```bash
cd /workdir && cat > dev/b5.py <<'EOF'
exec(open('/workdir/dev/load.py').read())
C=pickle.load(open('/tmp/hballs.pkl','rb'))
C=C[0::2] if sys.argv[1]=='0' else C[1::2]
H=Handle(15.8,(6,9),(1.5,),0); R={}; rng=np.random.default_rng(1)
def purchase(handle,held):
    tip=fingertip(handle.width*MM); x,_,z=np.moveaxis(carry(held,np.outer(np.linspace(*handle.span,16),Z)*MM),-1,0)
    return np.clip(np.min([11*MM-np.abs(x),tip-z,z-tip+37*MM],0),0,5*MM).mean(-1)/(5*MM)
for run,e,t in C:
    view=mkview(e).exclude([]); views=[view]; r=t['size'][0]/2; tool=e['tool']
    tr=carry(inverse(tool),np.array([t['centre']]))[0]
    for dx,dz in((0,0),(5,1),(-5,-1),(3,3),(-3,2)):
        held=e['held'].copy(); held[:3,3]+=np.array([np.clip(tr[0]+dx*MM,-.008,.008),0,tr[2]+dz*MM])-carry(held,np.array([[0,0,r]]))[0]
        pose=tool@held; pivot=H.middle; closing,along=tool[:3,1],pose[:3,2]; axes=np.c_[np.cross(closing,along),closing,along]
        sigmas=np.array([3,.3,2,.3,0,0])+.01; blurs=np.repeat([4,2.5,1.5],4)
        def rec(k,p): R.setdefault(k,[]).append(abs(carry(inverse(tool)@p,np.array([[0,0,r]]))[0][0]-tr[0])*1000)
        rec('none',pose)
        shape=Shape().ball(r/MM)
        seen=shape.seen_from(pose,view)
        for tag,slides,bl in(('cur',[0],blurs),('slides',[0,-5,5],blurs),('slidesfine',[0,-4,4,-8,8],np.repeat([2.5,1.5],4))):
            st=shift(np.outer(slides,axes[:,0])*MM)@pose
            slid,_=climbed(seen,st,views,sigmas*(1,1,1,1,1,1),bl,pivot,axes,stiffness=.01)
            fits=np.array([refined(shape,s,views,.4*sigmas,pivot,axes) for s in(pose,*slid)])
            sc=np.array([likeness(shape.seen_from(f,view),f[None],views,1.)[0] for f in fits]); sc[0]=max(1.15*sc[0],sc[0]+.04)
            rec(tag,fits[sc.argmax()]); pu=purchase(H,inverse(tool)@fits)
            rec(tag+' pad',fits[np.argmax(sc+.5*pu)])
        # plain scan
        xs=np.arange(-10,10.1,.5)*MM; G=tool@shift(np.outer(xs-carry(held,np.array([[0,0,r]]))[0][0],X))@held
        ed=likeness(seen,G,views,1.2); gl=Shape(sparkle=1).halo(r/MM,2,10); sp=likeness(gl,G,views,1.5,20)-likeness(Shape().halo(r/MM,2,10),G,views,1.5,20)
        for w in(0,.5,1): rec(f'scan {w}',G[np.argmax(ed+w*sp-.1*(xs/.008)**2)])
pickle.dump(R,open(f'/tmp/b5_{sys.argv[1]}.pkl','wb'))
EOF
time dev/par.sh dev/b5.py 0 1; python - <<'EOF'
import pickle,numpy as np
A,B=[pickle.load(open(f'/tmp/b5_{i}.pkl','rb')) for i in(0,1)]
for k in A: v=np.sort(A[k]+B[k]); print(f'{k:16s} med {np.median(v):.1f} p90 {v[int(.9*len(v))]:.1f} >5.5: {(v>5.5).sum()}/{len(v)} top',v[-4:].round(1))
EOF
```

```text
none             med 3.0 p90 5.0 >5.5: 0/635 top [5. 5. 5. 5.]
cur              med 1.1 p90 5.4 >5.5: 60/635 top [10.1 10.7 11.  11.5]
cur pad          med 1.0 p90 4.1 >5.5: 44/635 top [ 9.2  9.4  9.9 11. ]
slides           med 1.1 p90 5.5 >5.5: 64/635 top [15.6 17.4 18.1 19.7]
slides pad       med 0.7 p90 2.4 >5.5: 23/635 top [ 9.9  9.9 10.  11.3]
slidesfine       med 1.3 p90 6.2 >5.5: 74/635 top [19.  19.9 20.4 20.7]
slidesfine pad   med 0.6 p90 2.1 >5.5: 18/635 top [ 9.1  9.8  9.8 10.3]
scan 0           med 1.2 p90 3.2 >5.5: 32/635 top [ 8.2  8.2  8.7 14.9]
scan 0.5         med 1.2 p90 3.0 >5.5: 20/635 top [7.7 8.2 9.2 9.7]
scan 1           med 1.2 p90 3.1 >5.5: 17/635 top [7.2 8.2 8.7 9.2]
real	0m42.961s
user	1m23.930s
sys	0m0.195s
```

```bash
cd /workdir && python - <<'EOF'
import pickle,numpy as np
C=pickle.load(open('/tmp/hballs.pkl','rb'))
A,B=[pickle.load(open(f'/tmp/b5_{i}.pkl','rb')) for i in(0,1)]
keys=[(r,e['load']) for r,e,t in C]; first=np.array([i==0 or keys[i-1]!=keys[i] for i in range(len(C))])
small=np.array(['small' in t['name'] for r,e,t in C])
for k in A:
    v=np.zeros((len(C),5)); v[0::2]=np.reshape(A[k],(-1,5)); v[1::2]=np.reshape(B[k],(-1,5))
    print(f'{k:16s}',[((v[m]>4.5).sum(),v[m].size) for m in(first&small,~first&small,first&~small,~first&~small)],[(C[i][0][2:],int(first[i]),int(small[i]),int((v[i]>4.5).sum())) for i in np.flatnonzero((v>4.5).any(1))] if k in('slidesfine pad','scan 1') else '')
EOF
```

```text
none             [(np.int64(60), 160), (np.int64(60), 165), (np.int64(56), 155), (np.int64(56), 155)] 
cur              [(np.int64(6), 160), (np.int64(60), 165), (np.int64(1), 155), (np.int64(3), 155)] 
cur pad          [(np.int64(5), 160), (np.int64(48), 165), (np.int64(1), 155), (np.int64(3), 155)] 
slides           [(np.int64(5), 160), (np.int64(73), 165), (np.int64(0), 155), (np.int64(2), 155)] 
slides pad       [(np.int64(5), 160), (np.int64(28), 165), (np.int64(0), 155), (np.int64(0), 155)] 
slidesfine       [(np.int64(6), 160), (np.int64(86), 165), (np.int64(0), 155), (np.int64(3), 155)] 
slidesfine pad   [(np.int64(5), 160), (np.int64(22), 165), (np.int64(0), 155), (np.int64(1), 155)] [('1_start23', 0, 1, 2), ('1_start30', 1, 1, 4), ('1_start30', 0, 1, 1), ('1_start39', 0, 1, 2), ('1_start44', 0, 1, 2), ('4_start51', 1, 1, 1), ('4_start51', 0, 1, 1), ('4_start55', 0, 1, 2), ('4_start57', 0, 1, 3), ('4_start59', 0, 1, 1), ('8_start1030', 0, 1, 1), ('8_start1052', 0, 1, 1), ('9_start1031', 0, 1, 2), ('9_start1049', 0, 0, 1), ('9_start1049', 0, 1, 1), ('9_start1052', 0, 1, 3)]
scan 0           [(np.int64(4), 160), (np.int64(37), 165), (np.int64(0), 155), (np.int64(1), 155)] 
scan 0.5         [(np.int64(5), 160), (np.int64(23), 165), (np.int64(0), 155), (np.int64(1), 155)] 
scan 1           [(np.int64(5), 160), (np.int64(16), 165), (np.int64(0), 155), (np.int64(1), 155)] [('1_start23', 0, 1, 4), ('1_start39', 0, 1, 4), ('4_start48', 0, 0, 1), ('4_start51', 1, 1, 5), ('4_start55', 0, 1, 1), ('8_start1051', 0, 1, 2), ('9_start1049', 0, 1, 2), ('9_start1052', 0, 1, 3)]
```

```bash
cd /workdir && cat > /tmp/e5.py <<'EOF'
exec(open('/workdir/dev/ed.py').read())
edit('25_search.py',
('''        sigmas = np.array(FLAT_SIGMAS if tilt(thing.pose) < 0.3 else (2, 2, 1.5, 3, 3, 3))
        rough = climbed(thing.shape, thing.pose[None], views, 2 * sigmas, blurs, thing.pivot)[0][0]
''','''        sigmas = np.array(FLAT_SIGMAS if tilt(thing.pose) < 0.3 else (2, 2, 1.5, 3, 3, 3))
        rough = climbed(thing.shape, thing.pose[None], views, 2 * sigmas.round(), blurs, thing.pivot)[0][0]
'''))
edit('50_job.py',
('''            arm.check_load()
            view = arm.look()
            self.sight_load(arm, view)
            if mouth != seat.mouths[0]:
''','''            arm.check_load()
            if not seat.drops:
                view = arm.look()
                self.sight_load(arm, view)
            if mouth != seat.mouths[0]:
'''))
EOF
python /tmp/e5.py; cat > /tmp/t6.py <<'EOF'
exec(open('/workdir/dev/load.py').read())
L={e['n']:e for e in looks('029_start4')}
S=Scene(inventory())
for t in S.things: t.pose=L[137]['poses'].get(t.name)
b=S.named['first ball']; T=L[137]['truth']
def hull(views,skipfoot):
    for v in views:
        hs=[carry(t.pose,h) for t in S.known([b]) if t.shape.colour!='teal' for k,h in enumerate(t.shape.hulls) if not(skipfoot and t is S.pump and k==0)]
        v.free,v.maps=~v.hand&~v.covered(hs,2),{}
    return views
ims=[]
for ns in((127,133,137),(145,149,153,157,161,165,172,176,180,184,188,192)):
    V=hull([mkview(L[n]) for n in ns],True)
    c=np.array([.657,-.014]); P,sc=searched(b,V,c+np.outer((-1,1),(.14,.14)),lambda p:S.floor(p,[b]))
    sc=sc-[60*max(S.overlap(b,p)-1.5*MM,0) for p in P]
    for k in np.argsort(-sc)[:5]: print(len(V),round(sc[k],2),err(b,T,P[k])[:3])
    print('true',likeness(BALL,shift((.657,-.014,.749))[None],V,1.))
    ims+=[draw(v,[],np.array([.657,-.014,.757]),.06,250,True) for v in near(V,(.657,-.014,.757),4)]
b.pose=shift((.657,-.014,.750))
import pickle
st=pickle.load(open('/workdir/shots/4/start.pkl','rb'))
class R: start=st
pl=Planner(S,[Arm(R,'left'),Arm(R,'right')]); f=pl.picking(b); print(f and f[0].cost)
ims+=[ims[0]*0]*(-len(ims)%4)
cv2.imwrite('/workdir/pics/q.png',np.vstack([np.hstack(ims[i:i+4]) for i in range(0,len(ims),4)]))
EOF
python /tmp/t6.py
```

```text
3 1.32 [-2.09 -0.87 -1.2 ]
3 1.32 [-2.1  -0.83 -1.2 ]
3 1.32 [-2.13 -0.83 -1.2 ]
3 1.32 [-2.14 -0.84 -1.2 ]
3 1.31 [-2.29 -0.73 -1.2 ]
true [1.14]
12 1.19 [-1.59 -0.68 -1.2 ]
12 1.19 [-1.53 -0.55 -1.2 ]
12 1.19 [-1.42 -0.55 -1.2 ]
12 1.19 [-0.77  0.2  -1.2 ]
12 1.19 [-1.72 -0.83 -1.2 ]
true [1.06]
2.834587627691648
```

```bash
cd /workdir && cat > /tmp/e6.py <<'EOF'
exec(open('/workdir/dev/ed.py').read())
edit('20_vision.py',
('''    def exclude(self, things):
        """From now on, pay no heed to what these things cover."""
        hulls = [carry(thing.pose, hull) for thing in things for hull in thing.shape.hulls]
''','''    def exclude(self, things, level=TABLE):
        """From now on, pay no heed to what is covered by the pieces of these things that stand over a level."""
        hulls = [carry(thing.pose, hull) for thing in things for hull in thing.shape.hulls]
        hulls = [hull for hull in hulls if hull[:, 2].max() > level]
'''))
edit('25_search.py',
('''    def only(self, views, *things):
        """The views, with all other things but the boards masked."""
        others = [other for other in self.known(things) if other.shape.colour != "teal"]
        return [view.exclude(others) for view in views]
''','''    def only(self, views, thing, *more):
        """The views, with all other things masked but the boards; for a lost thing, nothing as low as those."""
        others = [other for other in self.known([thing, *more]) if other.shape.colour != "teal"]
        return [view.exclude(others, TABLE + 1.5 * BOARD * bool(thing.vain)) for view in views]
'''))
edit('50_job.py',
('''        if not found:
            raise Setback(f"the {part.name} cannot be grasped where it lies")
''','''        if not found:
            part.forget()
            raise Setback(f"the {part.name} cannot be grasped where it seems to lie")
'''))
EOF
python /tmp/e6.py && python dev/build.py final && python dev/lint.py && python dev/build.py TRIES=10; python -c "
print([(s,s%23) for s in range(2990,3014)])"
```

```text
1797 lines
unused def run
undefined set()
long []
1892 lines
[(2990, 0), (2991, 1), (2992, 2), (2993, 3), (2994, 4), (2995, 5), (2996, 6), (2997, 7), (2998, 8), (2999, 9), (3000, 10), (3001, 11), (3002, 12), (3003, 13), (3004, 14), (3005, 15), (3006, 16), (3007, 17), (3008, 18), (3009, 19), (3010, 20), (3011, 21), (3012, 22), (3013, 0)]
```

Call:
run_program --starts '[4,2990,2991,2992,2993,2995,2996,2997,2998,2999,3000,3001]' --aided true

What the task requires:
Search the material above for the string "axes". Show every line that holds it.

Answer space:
        pose=tool@held; pivot=H.middle; closing,along=tool[:3,1],pose[:3,2]; axes=np.c_[np.cross(closing,along),closing,along]
            st=shift(np.outer(slides,axes[:,0])*MM)@pose
            slid,_=climbed(seen,st,views,sigmas*(1,1,1,1,1,1),bl,pivot,axes,stiffness=.01)
            fits=np.array([refined(shape,s,views,.4*sigmas,pivot,axes) for s in(pose,*slid)])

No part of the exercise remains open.